Friday, February 28, 2014

Fatalism

As avid readers of Soviet Roulette will recall, I recently launched a Russian history reading club at a center for troubled teenagers.  I wanted to use the book, Russian Short Stores from Pushkin to Buida, tell the story of modern Russian history to this group of young people.  On the way to my first session of the club, I called a friend to ask her what I might expect on the first day of class.  This friend had a lot of experience teaching the language arts to diverse groups of people.  But I forgot that she also had very specific experience teaching students who were ordered by one governmental agency or another to live away from home.  I asked her:  Was I being overly ambitious?  Would my students be able to relate to Russia?  Would they be able to handle difficult readings?  My friend gave me a lot of good advice.  She told me it would take some time to build up trust with a diverse community of learners.  Some were very gifted learners, others had severe learning disabilities:  but almost all would have issues related to abandonment, loss, betrayal, or victimization.

How bad off were some of these kids, I wondered?  She said I could expect to see children with all levels of reading ability, and all sorts of emotional and behavioral dispositions.  What was the worst I could expect from these students, in terms of the difficulties they had encountered before they arrived at a center such as the one I was getting to know? She gave me this story to tell me about the kinds of kids she would sometimes encounter in her work twenty years previously.  She said that in one particular culture, children frequently made "suicide pacts."  I started to express my horror but she interrupted me.  This wasn't the heart of the tragedy.  The fact was that the local society shunned anyone who didn't follow through with a suicide pact.  The survivor would inevitably be isolated, abused for having failed to meet his or her obligations to the lost friend.  And so it was that one young person was her a friend when that friend shot herself.  Worse was to come.  After witnessing the death, the traumatized teenager waited for adults, parents of the dead girl, to return.  When they did, they were so angered by what they perceived to be the betrayal their dead daughter that they locked the survivor away for a weekend, to share a room with the murdered girl for two days.  While this was perhaps an extreme form of tragedy, my friend said this was the type of experience some of her charges had experienced, either immediately prior to their arrival at a group home, or at some point in their troubled biographies.

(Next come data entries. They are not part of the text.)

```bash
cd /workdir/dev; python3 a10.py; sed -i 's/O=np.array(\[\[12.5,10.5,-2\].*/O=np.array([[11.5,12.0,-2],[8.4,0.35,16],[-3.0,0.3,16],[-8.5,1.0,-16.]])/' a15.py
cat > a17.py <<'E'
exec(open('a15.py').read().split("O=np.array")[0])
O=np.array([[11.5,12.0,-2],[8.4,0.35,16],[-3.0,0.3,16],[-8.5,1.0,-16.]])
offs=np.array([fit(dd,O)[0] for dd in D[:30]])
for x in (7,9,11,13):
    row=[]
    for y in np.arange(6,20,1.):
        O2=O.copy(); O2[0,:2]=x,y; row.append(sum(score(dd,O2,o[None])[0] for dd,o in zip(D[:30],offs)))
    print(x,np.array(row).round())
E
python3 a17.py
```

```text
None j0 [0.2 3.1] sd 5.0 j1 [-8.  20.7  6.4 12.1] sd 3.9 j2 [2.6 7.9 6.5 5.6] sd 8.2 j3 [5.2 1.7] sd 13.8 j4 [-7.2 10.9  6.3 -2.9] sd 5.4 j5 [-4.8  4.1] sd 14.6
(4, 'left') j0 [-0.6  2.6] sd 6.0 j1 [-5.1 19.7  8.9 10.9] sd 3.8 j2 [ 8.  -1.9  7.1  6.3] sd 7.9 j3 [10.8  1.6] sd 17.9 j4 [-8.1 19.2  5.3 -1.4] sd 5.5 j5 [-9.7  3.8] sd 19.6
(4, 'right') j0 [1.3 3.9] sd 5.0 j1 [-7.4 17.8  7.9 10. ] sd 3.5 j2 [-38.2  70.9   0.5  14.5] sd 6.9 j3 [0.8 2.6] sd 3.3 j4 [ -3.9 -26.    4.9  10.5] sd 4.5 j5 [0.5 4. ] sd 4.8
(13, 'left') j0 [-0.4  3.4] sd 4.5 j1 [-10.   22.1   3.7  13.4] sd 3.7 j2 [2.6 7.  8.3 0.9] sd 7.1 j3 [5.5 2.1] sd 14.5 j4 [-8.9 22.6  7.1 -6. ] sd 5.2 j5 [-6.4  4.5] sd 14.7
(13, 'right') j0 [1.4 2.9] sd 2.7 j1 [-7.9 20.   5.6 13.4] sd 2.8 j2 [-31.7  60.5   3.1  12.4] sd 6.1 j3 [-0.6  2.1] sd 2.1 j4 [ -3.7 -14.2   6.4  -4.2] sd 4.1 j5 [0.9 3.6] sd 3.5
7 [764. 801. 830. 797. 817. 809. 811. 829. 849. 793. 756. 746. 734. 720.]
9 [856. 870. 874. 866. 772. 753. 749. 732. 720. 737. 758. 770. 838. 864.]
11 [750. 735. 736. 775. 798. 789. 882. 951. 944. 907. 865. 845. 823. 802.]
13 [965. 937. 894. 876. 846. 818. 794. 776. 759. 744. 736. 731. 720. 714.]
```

 Knowing all this, I wondered whether I wasn't being overly ambitious, and accordingly I prepared to modify my lesson plan for the evening.  On the first day of class, I tried to demonstrate my interest in them by asking them open-ended questions about their interests, about their experience with reading, and about their existing knowledge of Russia.  The conversation was revealing insofar as I had not (but perhaps should have) guessed at the extent to which each of them bore some level of antipathy for school, and for reading in particularly.  Although the conversation was lively, and the students intelligent, very few of them could admit to any level of interest in history or literature.  Trying to broaden the conversation, I asked if people had ever learned something important from somebody who was different from them.  Perhaps my students didn't understand the question, but few expressed any interest in getting to know new people.  Moreover, almost nobody had even been out of the county. 

On the second day of class, I came prepared to talk about Pushkin's short story, "Queen of Spades."  However, I was not surprised when not a single student had read the story.  Fortunately, I had already resolved to focus more on a general discussion of concepts which are related, however loosely, to the story I had assigned so futilely.  That is to say, I wanted them to think about the nature of aristocracy but indeed autocracy.  The best I could do with this was to ask questions related to power.  Who rules in a society, and why?  What does the term aristocracy mean?  What is a peasant or serf?  How do societies change?  What kind of classes are there in America?  What is a citizen? What is a subject?  What rights do citizens have?  What rights, if any, does a subject have?  What is democracy?  The goal, of course, was to contrast modern American society with Russian society in the age of Pushkin.  However, the discussion was meant to suggest some similarities as well.  If nineteenth century Russian society was undemocratic and unfree, is American society entirely free of surveillance, censorship, and militarism? 

In two weeks this reading club with meet to discuss Mikhail Lermontov's "The Fatalist," drawn from his Hero of Our Times.  While I don't really expect anybody to have read the short work, I will once again try to get the students to engage in a general discussion which toggles back and forth between their lives, American politics and culture, and the Russian past.  In this case, we'll discuss military and aristocratic values in more detail.  We'll also some general philosophical questions about predestination and free will.  I can only hope that over time the Russian theme will germinate.  In the meantime, I am hoping that intelligent conversation about social science will have a value in helping these students to see themselves as citizens rather than subjects of these United States.